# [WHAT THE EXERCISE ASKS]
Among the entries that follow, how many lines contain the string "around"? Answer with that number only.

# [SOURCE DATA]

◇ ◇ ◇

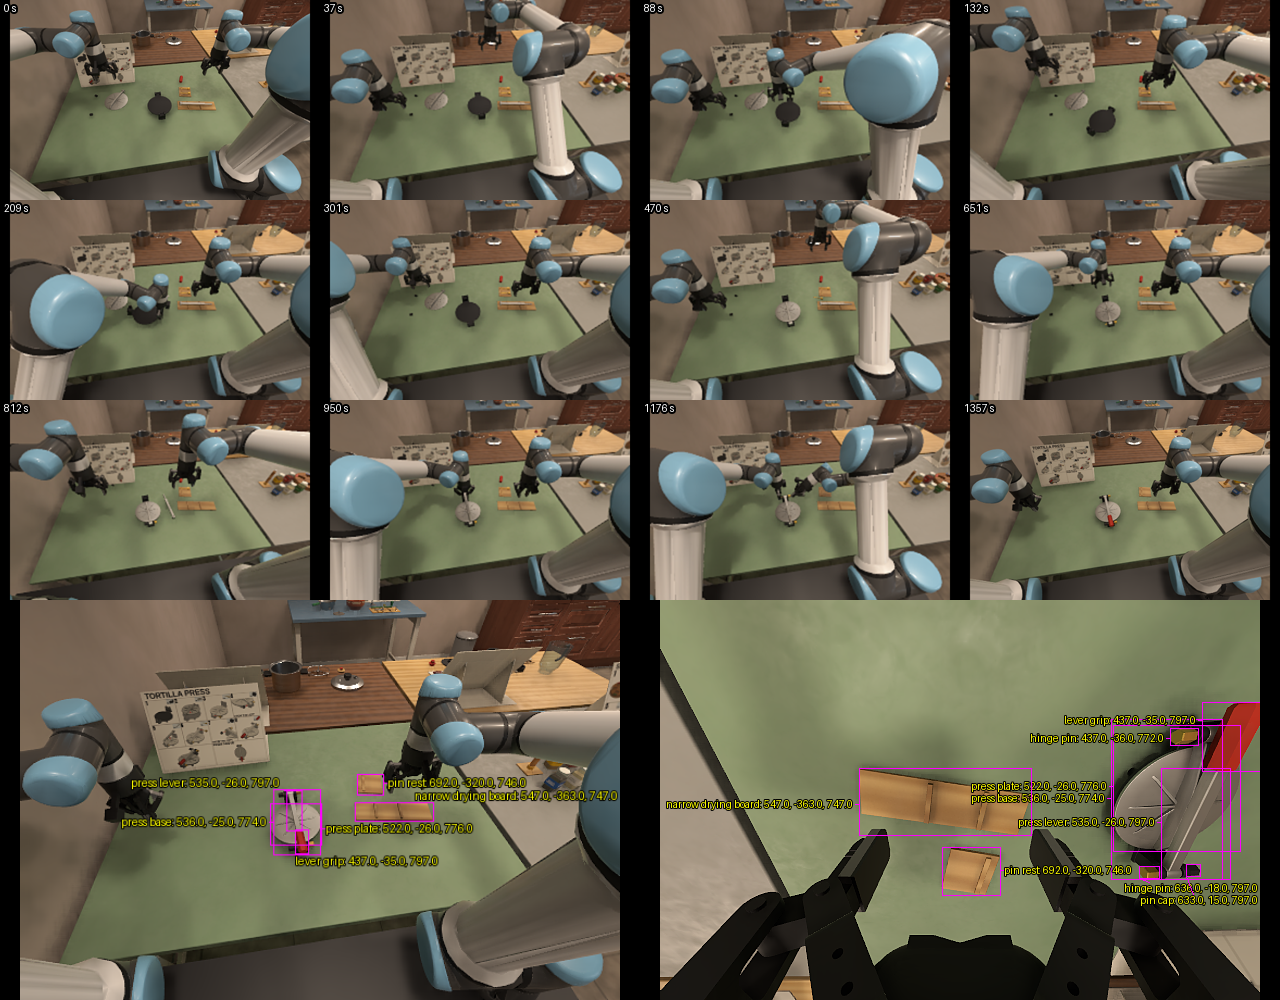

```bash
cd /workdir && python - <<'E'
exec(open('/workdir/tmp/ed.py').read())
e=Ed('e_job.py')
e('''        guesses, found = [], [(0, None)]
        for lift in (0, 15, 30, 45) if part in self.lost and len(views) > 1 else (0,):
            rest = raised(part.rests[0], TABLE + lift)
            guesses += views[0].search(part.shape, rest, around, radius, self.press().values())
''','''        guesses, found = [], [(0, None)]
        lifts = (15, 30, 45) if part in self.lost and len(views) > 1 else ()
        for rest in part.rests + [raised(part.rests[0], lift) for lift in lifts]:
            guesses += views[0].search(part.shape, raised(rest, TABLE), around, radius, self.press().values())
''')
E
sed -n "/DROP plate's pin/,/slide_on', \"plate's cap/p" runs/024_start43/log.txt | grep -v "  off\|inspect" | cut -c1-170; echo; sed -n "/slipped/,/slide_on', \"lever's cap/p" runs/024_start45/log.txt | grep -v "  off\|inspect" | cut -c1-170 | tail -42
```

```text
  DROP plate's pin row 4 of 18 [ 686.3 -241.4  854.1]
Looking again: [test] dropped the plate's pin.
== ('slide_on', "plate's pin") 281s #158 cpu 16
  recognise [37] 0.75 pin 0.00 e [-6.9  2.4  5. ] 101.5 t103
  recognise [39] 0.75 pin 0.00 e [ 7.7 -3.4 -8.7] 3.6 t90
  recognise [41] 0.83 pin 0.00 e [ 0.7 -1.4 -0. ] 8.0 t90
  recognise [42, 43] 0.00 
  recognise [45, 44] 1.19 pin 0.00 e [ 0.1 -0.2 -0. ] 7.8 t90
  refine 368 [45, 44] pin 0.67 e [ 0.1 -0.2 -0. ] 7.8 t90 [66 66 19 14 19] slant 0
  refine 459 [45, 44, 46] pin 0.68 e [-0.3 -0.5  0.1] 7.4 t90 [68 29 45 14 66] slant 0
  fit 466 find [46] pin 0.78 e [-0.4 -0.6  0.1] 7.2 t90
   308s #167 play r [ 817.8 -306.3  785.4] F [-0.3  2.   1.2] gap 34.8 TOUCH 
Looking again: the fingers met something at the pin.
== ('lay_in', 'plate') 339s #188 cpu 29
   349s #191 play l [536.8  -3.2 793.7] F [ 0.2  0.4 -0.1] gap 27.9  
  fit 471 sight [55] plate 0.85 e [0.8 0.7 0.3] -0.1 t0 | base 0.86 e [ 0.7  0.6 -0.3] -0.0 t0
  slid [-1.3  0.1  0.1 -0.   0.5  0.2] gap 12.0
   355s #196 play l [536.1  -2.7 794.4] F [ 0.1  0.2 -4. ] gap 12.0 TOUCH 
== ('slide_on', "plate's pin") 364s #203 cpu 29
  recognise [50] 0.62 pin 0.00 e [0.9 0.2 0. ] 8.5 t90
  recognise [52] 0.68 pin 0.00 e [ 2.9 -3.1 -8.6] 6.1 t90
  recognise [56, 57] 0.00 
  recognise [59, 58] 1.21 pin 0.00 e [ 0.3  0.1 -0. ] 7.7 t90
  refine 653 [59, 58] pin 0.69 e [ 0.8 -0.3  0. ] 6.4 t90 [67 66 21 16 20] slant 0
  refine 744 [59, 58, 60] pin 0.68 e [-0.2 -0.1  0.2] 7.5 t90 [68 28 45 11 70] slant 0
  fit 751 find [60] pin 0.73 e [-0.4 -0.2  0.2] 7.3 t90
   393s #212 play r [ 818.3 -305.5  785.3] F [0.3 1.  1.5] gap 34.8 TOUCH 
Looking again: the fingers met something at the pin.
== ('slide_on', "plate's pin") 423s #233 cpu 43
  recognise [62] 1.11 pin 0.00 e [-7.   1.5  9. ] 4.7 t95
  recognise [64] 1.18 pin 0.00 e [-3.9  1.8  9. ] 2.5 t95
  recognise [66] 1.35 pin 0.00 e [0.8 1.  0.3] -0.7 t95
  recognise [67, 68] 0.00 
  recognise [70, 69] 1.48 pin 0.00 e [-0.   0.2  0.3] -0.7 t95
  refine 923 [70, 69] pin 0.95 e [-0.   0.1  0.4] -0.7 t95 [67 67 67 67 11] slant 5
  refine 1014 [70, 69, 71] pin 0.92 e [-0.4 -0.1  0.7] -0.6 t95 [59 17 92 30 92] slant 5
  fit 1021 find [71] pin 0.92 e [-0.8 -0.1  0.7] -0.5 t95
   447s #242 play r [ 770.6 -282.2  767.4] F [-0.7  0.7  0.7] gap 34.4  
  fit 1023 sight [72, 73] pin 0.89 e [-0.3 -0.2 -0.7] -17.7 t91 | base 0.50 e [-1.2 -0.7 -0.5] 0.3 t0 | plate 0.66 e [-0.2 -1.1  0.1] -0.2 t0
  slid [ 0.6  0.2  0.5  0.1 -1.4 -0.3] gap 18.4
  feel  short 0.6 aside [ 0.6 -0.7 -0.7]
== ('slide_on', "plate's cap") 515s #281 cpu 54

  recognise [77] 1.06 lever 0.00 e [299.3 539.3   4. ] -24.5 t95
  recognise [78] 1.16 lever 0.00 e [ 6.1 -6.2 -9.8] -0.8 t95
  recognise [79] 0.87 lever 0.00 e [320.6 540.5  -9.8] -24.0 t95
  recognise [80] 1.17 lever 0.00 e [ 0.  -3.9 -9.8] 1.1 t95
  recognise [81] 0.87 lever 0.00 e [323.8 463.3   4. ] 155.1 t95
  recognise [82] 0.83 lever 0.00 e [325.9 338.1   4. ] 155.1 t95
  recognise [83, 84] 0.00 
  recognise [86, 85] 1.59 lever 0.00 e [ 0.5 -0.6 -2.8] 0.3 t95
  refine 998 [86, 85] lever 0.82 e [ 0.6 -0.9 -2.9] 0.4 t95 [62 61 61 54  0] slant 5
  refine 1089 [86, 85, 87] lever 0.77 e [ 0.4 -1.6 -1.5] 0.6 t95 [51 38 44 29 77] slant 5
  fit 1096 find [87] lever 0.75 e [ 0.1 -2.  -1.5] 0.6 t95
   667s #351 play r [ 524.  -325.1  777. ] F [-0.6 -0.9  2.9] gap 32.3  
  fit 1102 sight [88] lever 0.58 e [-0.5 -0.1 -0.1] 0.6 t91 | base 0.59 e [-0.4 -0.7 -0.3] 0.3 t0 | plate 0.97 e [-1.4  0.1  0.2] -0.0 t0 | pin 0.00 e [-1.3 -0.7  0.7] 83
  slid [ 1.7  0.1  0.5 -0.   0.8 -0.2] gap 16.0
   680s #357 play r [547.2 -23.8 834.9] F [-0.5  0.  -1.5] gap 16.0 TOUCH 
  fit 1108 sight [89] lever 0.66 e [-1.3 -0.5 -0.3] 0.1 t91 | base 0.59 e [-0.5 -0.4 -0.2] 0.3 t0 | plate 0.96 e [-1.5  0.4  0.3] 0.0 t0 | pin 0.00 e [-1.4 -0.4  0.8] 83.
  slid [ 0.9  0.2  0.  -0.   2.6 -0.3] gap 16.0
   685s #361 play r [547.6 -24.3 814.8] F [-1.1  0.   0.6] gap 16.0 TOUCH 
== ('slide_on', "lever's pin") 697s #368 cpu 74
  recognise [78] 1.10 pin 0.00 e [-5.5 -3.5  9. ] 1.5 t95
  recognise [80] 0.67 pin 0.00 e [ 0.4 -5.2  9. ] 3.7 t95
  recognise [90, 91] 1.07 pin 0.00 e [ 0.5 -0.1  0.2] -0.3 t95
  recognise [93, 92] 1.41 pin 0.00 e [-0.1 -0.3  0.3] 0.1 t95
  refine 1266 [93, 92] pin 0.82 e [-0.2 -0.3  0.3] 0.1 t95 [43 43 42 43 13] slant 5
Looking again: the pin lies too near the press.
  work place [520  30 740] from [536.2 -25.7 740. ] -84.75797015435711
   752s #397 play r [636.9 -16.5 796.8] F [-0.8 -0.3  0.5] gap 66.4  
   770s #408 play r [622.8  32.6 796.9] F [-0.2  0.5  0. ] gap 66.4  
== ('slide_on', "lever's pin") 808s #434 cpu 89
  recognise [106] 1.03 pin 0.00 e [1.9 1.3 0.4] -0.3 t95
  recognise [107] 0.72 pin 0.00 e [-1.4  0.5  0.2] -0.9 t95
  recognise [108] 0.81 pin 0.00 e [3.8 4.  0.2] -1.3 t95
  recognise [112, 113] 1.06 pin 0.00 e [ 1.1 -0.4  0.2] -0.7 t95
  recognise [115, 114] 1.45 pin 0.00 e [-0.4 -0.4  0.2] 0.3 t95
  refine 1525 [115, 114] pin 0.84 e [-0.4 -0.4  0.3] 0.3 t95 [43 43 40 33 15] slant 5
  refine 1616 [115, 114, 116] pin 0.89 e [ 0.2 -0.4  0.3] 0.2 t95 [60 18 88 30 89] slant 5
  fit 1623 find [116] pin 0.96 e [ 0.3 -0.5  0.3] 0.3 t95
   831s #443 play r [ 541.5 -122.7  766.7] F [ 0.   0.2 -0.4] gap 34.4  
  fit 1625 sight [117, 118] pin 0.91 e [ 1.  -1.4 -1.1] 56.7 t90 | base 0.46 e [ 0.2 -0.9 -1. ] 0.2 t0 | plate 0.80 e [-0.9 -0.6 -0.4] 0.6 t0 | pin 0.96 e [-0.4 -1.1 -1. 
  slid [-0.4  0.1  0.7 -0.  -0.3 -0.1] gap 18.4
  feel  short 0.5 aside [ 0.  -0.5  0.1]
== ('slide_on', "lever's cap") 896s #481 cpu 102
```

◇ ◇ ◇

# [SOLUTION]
2